Do you plan on editing the images? If you plan on editing the images, you need to think about the amount of space the program needs and how much RAM (random-access memory) or how much virtual memory your computer needs to run the program. Every computer has a limited amount of working memory; the more memory the program needs to run, the slower the computer will operate.

Another factor you must consider is the processing speed. The processing speed will influence how the computer processes the information. A computer's processor determines how quickly the central processing unit (CPU) can retrieve and interpret instructions. The processor helps your computer complete more tasks by getting them done faster. The larger the files, the more processing power your computer will need.

If you are editing your images, you will need to consider the output of your screen. To do this, you need to consider the screen's resolution, the size of the screen, and the color calibration of the monitor. These are all essential things to think about when working on any image. If you have a large file and do not have a screen that allows you to see the full-color range of the image, your image may not have the desired effect when it is published online or printed.

Also, the video card is an important aspect to consider, as well. Video cards are also referred to as graphics cards. The video card of a computer connects to the motherboard working as a gateway for the output from the computer to the display monitor. Video cards can include processing unit, memory, cooling mechanism, and connections to a display device. You need to consider that the slower the video card, the less output to the screen, and the less information visible at any given time.


Both the computer and DSLR store information as electronic files. These files contain information that make up the digital images. This information is made up of Pixels. The word pixel means a picture element. Every photograph, in digital form, is made up of pixels. They are the smallest unit of information that makes up a picture. Usually square, they are typically arranged in a 2-dimensional grid.

The number of pixels in an image is sometimes called the resolution. Each pixel stores color information for the image. It will usually store it in three components, known as RGB (red, green, blue), or four components, known as CMYK (cyan, magenta, yellow, black).

DSLR cameras use digital media cards called memory cards. These memory cards allow the camera to record images or video. An advantage of memory cards is that it allows the photographer to view and erase images on the spot. This allows for the memory card to be used over and over.

Storage capacity

Each memory card has a maximum storage capacity; today's cards offer inexpensive storage capacity up from 1 GB up to 128 GB and above. The higher the capacity, the more information the memory card can hold. Yet, this does not mean you can always use a larger memory card to get more images in an older camera. Every digital camera has a limitation on the ability to process images. Newer cards have different wright speeds and processing requirements, and most are not backward compatible.


When your memory card is full, or you are done for the day, it is best practice to offload the images onto the computer and format it. Formatting is the method of preparing a device for data storage.

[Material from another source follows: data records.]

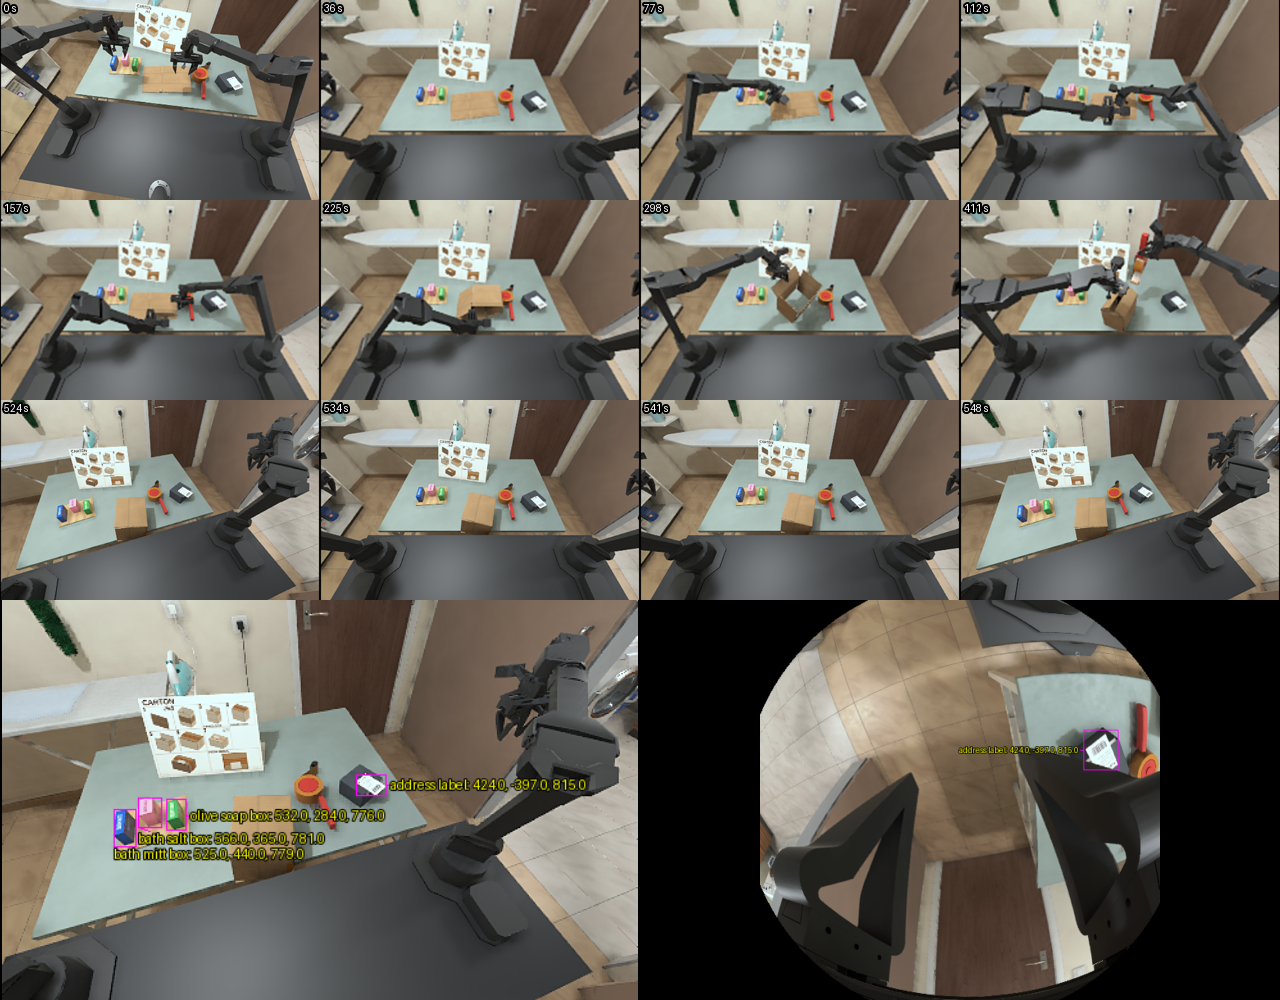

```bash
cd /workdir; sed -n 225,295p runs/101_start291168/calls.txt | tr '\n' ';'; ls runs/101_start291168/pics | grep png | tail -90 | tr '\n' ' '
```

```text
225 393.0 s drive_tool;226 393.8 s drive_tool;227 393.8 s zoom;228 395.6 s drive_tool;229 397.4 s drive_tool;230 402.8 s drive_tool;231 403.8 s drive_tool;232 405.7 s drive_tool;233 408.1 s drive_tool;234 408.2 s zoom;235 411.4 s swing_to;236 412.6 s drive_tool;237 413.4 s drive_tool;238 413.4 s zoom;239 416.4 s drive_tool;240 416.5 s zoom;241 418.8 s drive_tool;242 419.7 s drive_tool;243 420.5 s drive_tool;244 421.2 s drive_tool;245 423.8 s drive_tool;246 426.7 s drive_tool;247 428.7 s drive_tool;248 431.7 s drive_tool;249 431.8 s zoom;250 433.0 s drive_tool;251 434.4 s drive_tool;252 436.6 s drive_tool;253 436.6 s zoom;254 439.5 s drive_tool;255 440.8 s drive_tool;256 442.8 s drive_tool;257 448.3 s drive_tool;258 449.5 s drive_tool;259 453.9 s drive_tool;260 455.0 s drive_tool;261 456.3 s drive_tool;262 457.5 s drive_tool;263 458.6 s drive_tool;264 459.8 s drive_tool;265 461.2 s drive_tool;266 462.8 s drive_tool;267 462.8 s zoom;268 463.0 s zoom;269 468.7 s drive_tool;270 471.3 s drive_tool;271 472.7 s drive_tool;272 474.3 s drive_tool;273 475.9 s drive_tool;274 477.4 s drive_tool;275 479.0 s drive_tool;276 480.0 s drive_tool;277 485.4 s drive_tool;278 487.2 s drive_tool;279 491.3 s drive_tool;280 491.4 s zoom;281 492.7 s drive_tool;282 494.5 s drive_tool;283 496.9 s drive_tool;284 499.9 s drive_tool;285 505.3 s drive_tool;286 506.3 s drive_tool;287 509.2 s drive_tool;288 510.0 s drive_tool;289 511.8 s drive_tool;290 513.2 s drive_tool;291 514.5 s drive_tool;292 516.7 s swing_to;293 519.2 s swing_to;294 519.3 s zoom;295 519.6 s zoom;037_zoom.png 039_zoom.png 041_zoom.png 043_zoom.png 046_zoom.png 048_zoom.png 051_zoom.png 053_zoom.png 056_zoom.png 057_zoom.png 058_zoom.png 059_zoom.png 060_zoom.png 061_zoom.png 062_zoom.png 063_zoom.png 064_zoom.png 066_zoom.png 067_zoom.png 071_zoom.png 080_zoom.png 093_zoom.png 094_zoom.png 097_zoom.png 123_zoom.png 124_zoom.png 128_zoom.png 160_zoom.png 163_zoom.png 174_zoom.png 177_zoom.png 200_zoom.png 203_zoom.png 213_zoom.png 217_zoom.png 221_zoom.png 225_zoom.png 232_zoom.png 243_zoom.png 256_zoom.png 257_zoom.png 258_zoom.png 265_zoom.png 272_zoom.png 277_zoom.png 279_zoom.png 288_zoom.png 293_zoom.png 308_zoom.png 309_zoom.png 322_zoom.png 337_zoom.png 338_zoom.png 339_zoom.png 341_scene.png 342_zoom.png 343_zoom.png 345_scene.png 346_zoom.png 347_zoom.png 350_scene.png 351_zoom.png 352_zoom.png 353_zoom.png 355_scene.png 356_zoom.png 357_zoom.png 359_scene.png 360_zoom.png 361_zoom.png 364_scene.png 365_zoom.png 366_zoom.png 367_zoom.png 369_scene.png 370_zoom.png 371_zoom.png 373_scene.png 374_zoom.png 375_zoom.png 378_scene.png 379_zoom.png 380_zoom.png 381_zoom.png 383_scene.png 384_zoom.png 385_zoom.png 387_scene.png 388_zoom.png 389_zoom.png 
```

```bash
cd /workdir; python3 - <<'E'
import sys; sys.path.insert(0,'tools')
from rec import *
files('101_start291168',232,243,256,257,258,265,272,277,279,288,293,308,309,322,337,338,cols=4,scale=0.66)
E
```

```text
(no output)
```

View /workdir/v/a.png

This process will clean or delete the card by removing previously existing data and information, making room for the new information.

When formatting the card, it is best practice to format it in the device it is intended for. When you format a card, it will create a new file directory structure that maps out where the latest information will be stored. If you do not format the card correctly, you run the risk of corrupting your files. Corrupted files are digital files that have become unusable.

Type of Digital Media

Each camera will have a specific file format and memory card that it will use; there are many kinds of memory cards: Compact Flash, SD, D.H.C., S.D.X.C., MMC plus, HC MMC plus, Q.X.D., and many others..

External hard drive

A great storage device to have is an external hard drive. An external hard drive is a portable storage device that can be attached to a computer through a USB, FireWire connection, or wirelessly. External hard drives typically have high storage capacities and are often used to back up computers or serve as network drives.